Параллельно с Цукерманом ещё две лаборатории занимались тем же вопросом. «Дублирование — залог успеха» — таков был лозунг тех лет. Вторую лабораторию по определению скорости ВВ и степени сжатия ядерного горючего возглавлял один из лучших физиков-экспериментаторов СССР — Евгений Константинович Завойский. Его авторитет был безукоризненным. Он использовал в своей лаборатории другой принцип. Суть его заключалась в том, что датчик, выполненный из металлического проводника, при взрыве ВВ приходил в импульсно-ускоренное движение под действием детонационной волны. Скорость движения датчика напрямую определялась скоростью движения продуктов взрыва. Сам цилиндр с ВВ и датчиком помещался в мощное магнитное поле огромного электромагнита (весом в несколько тонн). В момент взрыва и импульсного движения датчика-проводника на его концах появлялась электрическая разность потенциалов. Этот мгновенный электрический импульс фиксировался на осциллографе. Характер и величина электрического импульса напрямую зависели от скорости движения проводника и, следовательно, скорости детонации.
Учитывая сверхважность измеряемой величины, Харитон перестраховался и поручил эту задачу ещё третьей лаборатории — Л.В. Альтшулера.

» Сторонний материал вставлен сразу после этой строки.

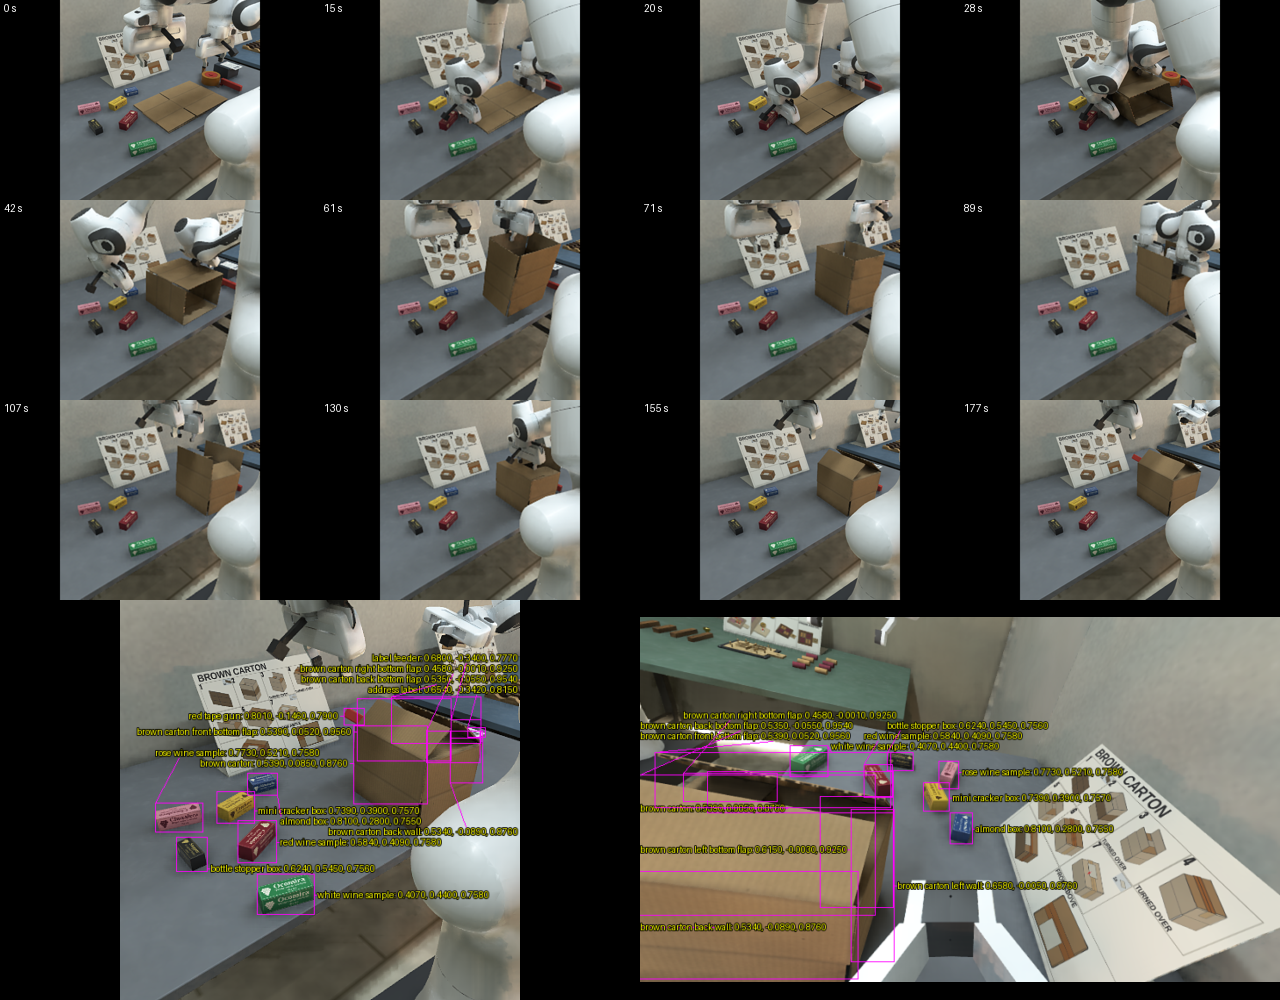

Осенью 1948 года пришло время подводить окончательные итоги. К концу года все три лаборатории оформили заключительные отчеты с выводами. Раньше других это было сделано группой Цукермана: скорость взрывной волны близка к 7,5 тысячам метров в секунду. Вывод оптимистический: принятая схема взрыва гарантирует надежность атомного взрыва. Бомба взорвется!

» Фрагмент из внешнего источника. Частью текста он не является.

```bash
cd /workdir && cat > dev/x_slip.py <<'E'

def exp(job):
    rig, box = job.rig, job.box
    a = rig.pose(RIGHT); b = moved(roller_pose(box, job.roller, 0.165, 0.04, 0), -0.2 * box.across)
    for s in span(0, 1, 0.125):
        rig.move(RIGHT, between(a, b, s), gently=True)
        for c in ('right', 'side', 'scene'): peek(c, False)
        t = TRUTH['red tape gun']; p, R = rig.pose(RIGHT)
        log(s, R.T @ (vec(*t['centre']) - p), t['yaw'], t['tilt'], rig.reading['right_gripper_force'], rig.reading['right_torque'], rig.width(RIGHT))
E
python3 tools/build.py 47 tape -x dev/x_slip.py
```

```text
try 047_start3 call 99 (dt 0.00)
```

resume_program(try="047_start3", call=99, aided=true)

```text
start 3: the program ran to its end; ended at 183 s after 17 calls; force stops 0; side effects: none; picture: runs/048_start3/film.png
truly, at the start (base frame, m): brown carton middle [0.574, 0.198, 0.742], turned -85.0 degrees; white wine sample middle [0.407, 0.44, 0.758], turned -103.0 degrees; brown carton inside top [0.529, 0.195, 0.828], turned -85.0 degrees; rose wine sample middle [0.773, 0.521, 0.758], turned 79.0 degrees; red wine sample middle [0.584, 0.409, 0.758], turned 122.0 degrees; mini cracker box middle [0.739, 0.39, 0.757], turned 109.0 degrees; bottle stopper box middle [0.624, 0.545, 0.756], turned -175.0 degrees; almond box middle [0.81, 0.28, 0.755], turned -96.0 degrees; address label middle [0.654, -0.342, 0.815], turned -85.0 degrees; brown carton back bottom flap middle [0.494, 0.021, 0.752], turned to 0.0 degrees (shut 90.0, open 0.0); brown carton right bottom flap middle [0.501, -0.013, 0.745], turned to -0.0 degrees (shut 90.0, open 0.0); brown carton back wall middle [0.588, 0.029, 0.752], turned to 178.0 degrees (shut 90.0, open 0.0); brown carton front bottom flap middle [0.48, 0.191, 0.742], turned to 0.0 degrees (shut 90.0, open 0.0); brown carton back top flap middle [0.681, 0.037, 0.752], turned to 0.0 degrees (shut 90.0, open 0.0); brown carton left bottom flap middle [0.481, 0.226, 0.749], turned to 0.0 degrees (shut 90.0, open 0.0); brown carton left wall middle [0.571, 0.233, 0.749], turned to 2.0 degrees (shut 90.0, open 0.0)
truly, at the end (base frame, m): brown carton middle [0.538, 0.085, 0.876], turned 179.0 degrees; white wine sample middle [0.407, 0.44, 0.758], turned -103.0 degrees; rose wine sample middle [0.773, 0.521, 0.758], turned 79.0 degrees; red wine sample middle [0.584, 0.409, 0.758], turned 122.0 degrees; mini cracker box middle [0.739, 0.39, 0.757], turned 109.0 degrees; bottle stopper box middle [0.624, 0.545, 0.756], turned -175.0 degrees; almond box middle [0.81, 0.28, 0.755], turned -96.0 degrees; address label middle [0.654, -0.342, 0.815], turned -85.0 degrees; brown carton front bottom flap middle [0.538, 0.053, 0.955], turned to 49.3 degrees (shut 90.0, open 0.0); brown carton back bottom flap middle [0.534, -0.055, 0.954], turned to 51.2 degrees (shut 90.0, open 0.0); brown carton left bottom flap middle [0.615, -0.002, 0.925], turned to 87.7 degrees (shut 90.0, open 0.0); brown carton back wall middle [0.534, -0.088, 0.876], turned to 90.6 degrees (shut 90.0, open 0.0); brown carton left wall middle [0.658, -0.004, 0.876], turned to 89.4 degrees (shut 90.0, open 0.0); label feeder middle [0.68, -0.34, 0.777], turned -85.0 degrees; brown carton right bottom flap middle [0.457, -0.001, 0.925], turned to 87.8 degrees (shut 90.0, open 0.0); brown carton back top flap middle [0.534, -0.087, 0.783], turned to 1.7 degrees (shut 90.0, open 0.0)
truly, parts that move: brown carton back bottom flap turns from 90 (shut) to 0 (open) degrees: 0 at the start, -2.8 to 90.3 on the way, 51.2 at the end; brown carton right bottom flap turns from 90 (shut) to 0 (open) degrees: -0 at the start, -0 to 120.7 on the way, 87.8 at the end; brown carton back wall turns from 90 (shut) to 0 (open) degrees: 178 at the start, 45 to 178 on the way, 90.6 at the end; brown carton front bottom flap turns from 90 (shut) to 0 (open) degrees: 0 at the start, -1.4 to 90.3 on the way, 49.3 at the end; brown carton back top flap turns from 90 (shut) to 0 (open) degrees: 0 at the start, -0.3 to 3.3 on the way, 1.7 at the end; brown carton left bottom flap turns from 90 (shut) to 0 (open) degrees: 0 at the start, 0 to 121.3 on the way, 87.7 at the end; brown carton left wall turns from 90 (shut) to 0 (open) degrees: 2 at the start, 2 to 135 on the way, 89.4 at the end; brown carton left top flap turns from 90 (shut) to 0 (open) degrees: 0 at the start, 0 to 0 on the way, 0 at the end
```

Несколько позже представил отчет Завойский. Скорость взрывной волны находится в пределах от пяти до шести километров в секунду. Этой скорости недостаточно для надежного взрыва. Скорее всего, бомба не взорвется.
Лаборатория Альтшулера получила промежуточные результаты: бомба, наверное, всё-таки взорвется! Но, возможно, и не взорвется!
Результаты оказались неожиданными, ошеломляющими и драматическими. По прикидочным расчетам Харитона, через полмесяца-месяц должна была начаться выгрузка из реактора «А» первой партии загруженного урана. На выдержку в бассейнах и на переработку можно накинуть ещё полгода. Как ни считай на пальцах, к середине следующего года плутониевый сердечник будет готов. И если он, Харитон, к этому времени не решит свои проблемы, вся ответственность за срыв срока ляжет на его плечи… Что делать в этой ситуации? Искать новый состав для ВВ? Уже поздно… Поздно! Вот в чем дело… Решил посоветоваться по-дружески с Курчатовым, прежде чем бить тревогу. Курчатов и Ванников находились в это время в Челябинске, в ожидании первой выгрузки, являвшейся чрезвычайно ответственным моментом.
Сообщение Харитона озадачило Курчатова. Но чем он мог помочь Юлию Борисовичу? Лететь срочно в Саров? Так здесь своих забот выше горла. Поздним вечером того же дня Игорь Васильевич доложил обо всем Ванникову.
— Тьфу! Засранцы! — произнес тот. — Час от часу не легче…
Ванников правильно оценил серьезность ситуации и решил утром лететь в Саров.
— Ты, Игорь, с ним — имею в виду Берия — пока несколько дней не откровенничай. Я завтра полечу сам, разберусь на месте. Если будут спрашивать, скажи: «Улетел со срочной инспекцией»…
Ученые-испытатели сидели перед Ванниковым притихшие, как мыши. Докладывали по очереди суть и результаты своих экспериментов. Он улавливал, конечно, физический смысл и схватывал основное. Дать технические предложения по совершенствованию методов эксперимента он не мог. Но у него в запасе всегда был свой метод, общий на все случаи жизни и годный на все времена.
Он приказал лучших людей из каждой лаборатории объединить в единую комиссионную группу, которую через два часа надлежало перевести на «казарменное положение». Руководителем группы он назначил независимого эксперта, нейтрального физика А.А.Бриша. Комиссия должна была совместно перепроверить все опыты в течение недели, не уходя домой и, желательно, не тратя времени на еду и сон.
— Через неделю я вас всех буду ждать здесь, в этом кабинете. Я никуда не уеду, пока не получу от вас вразумительного разъяснения и окончательных выводов.